3. The device for ultrasonic microbubble mediated transfection of claim 2, wherein the support comprises a base, a first support rod, a second support rod and a carrier, the first support rod and the second support rod are relatively fixed on the base and extend in the up-down direction, the carrier is fixedly arranged between the first support rod and the second support rod, and the liquid storage container is arranged on the carrier.
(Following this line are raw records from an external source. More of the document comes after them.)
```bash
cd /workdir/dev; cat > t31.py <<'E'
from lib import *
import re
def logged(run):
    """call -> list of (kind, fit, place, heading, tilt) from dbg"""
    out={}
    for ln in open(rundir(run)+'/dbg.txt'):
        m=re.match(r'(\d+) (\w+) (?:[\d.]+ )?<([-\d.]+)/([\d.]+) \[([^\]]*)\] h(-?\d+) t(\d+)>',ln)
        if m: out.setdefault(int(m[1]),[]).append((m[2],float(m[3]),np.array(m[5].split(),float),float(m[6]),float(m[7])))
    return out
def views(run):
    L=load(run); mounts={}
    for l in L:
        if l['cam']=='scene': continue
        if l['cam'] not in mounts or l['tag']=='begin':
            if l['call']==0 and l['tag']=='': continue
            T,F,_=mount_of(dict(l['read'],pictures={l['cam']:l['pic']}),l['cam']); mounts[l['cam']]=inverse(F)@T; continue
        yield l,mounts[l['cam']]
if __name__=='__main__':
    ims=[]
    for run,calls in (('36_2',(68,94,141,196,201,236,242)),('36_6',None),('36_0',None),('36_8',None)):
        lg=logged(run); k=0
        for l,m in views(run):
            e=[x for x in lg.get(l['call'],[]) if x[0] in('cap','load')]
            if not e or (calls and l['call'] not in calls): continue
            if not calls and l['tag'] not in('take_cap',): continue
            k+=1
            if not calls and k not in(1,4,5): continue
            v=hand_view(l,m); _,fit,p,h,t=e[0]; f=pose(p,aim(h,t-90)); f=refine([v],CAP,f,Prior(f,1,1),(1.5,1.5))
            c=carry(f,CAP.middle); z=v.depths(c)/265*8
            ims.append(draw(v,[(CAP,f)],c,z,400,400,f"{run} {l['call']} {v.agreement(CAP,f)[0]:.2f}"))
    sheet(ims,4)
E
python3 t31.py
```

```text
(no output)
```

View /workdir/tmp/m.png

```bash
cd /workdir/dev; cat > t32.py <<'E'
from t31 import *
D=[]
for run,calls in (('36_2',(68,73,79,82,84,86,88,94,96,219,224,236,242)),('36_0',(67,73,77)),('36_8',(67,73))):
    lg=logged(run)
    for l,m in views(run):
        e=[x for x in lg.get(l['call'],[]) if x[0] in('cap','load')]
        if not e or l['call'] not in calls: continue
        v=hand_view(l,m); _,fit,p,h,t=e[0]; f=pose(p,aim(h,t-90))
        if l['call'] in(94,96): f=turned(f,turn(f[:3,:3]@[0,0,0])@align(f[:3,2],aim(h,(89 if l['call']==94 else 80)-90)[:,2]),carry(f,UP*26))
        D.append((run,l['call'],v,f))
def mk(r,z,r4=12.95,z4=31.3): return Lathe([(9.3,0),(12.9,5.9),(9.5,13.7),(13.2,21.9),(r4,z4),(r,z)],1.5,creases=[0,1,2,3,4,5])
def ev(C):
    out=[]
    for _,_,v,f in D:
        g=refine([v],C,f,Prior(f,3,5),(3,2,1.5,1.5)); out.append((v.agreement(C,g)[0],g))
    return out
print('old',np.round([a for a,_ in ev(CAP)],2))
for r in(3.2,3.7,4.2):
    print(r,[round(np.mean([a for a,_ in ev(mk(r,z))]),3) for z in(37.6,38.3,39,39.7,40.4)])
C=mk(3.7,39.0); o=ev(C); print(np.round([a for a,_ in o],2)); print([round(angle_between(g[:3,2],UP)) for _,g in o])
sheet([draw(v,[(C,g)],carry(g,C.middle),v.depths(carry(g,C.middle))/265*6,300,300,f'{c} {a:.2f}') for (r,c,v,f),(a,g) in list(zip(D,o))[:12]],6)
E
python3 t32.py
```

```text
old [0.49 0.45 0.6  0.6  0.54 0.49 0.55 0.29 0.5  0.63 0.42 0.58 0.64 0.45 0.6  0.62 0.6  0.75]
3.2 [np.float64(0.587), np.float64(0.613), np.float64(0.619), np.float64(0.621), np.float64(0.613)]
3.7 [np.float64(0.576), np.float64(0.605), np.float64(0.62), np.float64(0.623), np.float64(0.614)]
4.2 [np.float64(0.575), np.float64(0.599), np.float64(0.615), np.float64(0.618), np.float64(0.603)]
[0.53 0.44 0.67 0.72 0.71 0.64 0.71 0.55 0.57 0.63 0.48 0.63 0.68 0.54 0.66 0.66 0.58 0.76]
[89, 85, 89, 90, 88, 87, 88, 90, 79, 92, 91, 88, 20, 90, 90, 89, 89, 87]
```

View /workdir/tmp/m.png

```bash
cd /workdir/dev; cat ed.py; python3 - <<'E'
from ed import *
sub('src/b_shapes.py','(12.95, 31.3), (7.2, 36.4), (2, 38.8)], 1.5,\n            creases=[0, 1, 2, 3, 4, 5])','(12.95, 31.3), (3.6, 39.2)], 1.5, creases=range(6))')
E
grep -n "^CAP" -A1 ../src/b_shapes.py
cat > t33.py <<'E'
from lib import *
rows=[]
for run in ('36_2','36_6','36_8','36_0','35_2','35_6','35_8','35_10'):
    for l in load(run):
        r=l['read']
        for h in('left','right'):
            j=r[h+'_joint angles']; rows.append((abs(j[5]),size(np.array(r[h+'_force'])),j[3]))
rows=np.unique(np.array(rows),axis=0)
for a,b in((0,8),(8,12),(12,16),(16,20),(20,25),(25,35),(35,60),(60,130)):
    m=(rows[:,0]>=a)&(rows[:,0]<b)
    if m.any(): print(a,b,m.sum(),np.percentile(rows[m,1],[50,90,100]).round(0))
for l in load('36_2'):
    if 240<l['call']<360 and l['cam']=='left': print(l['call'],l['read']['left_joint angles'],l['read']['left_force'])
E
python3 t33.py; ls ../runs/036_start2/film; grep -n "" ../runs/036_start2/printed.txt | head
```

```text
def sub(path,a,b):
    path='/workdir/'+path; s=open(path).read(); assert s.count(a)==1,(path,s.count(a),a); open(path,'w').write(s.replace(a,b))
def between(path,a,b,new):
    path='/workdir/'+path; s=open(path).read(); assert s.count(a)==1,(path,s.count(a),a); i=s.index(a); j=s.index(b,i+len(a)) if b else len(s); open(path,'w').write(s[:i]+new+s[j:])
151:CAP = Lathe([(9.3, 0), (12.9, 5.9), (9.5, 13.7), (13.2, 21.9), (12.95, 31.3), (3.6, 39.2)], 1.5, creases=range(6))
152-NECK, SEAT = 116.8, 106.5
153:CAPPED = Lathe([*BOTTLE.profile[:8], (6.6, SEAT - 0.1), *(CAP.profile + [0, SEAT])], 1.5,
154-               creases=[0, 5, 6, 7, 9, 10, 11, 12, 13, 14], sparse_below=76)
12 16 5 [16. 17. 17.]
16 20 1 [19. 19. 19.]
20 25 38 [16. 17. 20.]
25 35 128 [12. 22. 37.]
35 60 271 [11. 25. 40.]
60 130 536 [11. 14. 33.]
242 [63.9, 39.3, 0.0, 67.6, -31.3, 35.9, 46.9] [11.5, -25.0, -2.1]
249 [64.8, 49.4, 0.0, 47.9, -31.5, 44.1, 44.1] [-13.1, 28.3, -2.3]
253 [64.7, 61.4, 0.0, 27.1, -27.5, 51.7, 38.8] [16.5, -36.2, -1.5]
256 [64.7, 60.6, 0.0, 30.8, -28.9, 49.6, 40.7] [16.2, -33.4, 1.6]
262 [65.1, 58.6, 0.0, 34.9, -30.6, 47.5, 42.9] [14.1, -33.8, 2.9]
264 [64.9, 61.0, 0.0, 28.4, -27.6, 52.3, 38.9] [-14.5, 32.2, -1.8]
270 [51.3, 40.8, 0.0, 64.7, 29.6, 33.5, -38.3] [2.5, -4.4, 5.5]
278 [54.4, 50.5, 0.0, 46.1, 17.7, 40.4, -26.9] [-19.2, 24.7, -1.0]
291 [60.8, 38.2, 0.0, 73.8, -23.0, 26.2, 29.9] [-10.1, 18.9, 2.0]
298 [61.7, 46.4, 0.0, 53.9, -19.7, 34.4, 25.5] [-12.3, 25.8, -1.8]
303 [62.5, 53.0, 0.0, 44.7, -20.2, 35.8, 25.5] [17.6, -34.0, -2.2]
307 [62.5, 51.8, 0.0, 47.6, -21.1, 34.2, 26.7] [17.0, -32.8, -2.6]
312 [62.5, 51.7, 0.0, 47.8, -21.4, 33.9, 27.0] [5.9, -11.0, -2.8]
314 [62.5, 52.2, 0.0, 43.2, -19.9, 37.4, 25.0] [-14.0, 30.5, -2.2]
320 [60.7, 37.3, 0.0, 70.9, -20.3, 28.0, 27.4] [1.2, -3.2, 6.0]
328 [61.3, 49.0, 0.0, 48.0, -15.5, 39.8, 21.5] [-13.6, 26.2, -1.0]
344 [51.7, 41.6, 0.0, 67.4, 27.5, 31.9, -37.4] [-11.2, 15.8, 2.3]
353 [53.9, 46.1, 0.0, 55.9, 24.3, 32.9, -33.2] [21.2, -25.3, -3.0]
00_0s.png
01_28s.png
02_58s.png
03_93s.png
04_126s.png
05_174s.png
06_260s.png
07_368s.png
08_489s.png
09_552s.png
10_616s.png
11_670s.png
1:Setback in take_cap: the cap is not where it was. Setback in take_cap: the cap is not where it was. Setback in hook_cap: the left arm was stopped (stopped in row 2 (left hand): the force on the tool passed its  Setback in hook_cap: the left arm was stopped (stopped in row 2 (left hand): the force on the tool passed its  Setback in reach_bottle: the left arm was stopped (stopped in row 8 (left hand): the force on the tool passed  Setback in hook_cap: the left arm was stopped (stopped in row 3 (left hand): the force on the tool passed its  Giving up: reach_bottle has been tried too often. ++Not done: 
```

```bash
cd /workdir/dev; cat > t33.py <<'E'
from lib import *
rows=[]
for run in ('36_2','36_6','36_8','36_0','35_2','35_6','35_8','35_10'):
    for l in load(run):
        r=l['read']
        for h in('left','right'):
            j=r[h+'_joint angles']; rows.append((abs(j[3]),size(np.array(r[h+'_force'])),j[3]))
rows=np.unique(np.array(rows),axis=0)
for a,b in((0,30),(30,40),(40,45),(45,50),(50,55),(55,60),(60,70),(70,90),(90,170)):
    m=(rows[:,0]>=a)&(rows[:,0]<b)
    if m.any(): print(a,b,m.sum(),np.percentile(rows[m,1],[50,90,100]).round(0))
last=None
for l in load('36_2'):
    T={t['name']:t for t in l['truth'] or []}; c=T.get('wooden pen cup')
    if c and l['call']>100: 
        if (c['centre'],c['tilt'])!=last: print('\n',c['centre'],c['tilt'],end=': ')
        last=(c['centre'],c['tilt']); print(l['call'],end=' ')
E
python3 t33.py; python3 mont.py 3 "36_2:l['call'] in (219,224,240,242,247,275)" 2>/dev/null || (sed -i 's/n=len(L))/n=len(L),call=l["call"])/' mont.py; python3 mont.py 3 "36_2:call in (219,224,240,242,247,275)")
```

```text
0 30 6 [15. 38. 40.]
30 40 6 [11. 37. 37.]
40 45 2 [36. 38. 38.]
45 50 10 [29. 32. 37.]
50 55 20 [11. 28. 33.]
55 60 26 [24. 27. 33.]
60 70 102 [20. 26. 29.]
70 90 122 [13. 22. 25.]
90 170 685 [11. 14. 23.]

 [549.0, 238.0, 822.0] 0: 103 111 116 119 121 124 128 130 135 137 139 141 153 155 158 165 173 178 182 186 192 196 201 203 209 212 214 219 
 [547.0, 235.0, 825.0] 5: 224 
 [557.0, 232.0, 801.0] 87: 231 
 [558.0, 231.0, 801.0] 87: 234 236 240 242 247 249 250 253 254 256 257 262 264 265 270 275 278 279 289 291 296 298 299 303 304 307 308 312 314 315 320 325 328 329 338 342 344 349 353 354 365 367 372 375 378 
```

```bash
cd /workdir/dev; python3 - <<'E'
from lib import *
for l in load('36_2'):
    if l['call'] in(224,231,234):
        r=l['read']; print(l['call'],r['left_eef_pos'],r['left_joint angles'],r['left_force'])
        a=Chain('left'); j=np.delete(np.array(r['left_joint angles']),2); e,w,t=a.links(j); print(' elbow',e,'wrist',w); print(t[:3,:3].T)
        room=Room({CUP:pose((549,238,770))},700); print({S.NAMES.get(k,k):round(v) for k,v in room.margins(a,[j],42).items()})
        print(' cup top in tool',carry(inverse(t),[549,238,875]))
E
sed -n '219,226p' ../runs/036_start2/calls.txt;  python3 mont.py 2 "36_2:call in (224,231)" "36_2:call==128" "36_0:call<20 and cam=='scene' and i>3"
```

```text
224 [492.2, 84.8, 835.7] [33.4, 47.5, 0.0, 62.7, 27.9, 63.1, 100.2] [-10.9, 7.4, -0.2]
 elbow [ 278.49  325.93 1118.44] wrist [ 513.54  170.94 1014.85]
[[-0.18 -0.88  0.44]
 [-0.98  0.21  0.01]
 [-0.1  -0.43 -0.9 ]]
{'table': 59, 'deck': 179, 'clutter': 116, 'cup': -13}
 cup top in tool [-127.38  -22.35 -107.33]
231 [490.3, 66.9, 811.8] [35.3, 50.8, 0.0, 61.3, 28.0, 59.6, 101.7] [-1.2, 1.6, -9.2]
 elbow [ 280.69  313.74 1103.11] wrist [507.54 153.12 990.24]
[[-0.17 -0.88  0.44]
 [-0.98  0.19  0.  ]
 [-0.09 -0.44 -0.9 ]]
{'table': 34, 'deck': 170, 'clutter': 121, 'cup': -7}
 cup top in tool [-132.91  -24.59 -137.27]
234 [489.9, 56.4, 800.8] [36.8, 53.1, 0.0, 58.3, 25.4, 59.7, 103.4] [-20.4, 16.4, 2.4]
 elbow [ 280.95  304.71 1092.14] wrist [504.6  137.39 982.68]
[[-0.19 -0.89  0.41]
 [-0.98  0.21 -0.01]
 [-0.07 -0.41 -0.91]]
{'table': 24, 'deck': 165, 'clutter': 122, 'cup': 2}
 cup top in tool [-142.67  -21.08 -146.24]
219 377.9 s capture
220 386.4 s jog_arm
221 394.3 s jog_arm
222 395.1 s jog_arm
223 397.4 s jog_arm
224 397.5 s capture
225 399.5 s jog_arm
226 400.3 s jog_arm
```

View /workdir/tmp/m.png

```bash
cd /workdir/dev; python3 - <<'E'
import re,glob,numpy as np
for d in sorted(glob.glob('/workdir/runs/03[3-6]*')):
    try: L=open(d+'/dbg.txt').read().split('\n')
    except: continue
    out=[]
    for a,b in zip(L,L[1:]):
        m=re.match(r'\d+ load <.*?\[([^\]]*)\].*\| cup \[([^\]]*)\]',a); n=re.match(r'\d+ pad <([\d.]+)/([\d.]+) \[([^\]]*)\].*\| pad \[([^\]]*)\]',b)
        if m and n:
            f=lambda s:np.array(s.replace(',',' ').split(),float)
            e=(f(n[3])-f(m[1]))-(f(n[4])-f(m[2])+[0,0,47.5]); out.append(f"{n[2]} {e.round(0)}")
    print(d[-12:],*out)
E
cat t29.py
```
4. The device for ultrasonic microbubble mediated transfection of claim 3, wherein the lifting mechanism comprises:

the first support rod is provided with a first sliding groove extending along the up-down direction, the second support rod is provided with a second sliding groove extending along the up-down direction, the first screw rod is arranged in the first sliding groove and can pivot along the self axis, and the second screw rod is arranged in the second sliding groove and can pivot along the self axis;

the first sliding block is slidably arranged in the first sliding groove and is sleeved with the first screw rod thread, and the second sliding block is slidably arranged in the second sliding groove and is sleeved with the second screw rod thread;

the tray is provided with a connecting arm at two sides respectively, one of the two connecting arms is fixedly connected with the first sliding block, and the other of the two connecting arms is fixedly connected with the second sliding block; the culture dish is arranged on the tray.

5. The device for ultrasonic microbubble mediated transfection of claim 4, wherein the lifting mechanism further comprises a first handle and a second handle, the first handle is arranged at the upper end of the first screw rod for being operated by a user to drive the first screw rod to rotate, and the second handle is arranged at the upper end of the second screw rod for being operated by the user to drive the second screw rod to rotate.

6. The device for ultrasonic microbubble-mediated transfection as set forth in claim 1, wherein a waterproof interface connected to an ultrasonic generator is provided at the bottom of the liquid storage container, the ultrasonic transducer has a connection wire extending downward from above, and the free end of the connection wire has a plug-in connector plugged into the waterproof interface.